New book Protest Tautohetohe: Objects of Resistance, Persistence and Defiance explores our history of protest through objects symbolising the power and lasting legacy of activism in New Zealand.
From Hone Heke cutting down the flagpole to the 1981 Springbok tour protests, New Zealand has always been a country of activists. Movements led by Māori, by women and by children continue to shape New Zealand’s community and policy, and have made us world leaders in areas like women’s suffrage. A collection of objects become the markers of every movement, and Stephanie Gibson, Matariki Williams and Puawai Cairns have collated some of the most important, most beautiful and most confronting of these into Protest Tautohetohe, an illustrated history of protest and activism in Aotearoa.
Gibson and Williams (Tūhoe, Ngāti Hauiti, Taranaki, Ngāti Whakaue) spoke about four objects in the book and their significance to Aotearoa’s rebellious history.
Stump from a flagstaff cut down by Hone Heke, 1840
Williams: He’s deliberately taking aim at a symbol of power… Māori saw quite quickly how Pākehā were using flags in terms of showing their dominance over the land.

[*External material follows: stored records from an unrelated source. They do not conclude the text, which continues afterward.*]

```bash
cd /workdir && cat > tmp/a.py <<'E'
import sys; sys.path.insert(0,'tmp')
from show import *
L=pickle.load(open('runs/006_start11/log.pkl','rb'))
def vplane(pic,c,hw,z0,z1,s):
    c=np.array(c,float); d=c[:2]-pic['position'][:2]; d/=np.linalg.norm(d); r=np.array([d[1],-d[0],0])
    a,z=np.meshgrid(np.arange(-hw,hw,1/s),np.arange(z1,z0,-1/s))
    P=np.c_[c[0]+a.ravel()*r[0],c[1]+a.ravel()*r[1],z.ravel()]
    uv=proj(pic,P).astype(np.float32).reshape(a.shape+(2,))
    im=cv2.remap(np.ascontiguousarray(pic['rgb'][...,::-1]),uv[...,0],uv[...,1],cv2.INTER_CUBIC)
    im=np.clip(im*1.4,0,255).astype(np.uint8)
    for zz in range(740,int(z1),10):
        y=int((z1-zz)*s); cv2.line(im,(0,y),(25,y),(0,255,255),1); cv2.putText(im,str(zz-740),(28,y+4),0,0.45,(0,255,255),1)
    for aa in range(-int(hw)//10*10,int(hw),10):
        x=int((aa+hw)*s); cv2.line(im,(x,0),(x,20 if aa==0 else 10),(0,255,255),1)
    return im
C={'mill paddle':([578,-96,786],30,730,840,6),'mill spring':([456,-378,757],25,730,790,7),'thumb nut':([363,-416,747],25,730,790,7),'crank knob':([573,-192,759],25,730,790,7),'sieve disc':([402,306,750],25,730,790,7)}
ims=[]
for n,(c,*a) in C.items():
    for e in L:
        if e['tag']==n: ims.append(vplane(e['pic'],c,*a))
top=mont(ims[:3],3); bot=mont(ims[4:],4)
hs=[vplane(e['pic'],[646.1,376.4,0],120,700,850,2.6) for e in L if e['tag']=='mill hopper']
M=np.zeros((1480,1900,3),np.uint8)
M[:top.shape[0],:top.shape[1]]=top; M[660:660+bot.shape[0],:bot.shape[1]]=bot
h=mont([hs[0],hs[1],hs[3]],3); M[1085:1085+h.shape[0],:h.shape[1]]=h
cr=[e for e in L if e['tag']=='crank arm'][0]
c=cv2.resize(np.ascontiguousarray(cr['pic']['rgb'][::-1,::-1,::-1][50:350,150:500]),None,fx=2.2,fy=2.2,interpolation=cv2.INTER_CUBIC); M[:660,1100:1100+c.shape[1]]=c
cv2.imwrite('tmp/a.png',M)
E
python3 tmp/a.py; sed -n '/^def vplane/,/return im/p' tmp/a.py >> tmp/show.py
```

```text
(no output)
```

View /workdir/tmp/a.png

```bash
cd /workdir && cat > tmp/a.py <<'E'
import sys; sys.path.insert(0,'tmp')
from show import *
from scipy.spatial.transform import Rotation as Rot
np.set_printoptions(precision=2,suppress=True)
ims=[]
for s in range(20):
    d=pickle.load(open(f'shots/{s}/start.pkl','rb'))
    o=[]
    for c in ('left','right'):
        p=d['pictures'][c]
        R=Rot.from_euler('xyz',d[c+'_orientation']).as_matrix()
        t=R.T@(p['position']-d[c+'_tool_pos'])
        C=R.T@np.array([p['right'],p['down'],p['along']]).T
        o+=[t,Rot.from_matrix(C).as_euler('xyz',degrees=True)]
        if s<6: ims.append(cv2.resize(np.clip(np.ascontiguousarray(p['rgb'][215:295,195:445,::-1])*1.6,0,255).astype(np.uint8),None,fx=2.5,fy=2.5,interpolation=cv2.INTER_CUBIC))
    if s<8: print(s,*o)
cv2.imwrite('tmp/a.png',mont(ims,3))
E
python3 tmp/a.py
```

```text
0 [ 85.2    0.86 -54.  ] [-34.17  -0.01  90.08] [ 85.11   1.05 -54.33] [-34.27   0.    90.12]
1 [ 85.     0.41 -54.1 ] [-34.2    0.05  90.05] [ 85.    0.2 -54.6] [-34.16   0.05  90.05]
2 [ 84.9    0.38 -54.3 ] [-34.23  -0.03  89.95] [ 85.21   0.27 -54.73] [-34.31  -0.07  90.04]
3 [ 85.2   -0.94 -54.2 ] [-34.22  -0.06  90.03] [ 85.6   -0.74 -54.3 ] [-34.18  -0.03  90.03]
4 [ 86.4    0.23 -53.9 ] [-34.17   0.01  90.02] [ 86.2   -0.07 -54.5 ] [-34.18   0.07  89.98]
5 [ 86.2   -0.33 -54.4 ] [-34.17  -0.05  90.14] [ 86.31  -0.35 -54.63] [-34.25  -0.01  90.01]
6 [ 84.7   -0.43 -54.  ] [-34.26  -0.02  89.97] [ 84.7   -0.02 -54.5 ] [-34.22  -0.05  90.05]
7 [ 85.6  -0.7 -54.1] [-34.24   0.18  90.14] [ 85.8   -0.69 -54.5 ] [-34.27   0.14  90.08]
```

We know flags are raised to show authority, so you will see with some of the early religious movements that flags also became a way of saying ‘this area is Paimārire.’ It’s an action to say no, you do not have authority in this area. Your symbol of authority? We will cut it down.
Even though he is using an axe I would still see this protest as non-violent. It’s not against people and at the same time there were wars going on which were inflicting violence on people. Taking to a flagstaff is taking to the symbolism that they’re trying to impose. It was never explicitly linked to the action that is also covered in the book with Mike Smith [felling the tree on] One Tree Hill. He did that because it was a symbol of a new power asserting itself in this landscape…
It was another response or resistance against a further oppressive law that’s been imposed on the country, which is the Crown determining the rules for how Treaty settlements can play out into the future, which is a further infliction of their power.
Woman’s Suffrage Petition, 1893
Williams: It was incredibly physical and it required probably thousands of hours of physical labour. You had to be able to get around territories, knock on doors, staff tables in the street, and it was all very time consuming. It was a very community-based and social form of protest but took a lot of effort, thousands of hours.
Gibson: It was a very convincing result, physically. The book is about the material culture of protest, so the suffrage petition of 1893 is a beautiful, convincing piece of material culture. There was so much energy put into those pieces of paper in the way that they were all glued together and wound around a broom handle, which I always thought was ironic.
The object itself has so much presence. It’s a very important material object about effort and belief and passion and determination and the object is the focus of that and it’s incredibly powerful. An online petition, it’s digital, you can’t feel the weight of it. Even if it’s got a million signatures you still couldn’t feel that weight.
‘My Old Man’s an All Black!’, 1960
Gibson: The Howard Morrison Quartet was hugely popular, everybody loved them and that was a Māori band. It was very clever of them to pick up on repurposing an already famous song, ‘My Old Man’s a Dustman’, which was popular anyway, and they repurposed it very cutting, biting lyrics, but it’s sung so fast and so happily that you probably, at first hearing, don’t realise how barbed it is.
Williams: That’s how music is used as well, getting music into those spaces because singers are popular or beloved and so all of a sudden the music is on the airwaves or they’re playing live. I was listening to a podcast and they were playing Billie Holiday’s ‘Strange Fruit’, she was singing to white audiences. Nina Simone, when she sang ‘Mississippi Goddam’, [her first civil rights song], she was singing to the same [white] audiences as she was singing her other songs. You get hit with these lyrics that hopefully tell people how they are complicit or how they’re supporting something that is very oppressive and racist.
School Strike for Climate sign, 2019
Gibson: There seems to be at the moment a particular zeitgeist and it’s driven by young people, which has been a really exciting thing to see how well mobilised young people have been over the last few years. They’re actually creating that movement and getting people out onto the street on certain days. What we’re seeing is very well-organised, very mature people leading those experiences and those events.
They are picking up the baton from earlier protest movements that worried about the climate and worried about the planet and a long history of environmental protest in this country. They’re taking the torch forward.
It also seems very inclusive. People are being very inspired to join in and it’s not just young people. People are coming together and it’s been a catalyst for this intergenerational stuff, people are taking their children along.
Williams: When we went along to the School Strike for Climate, the amount of people who would stop and talk to each other because of the signs, they spark a cool conversation… It creates this other level of community beyond the purpose that you’re out there marching for, and provides a bit of comic relief, as well.
Gibson: And it also catches the eyes of media, so people need to be quite savvy when they’re out there marching, you need to be documented for posterity by the media, so the better and funnier the sign the more likely you are to catch their eyes. I think that’s really important.
Protest Tautohetohe: Objects of Resistance, Persistence and Defiance is on sale now.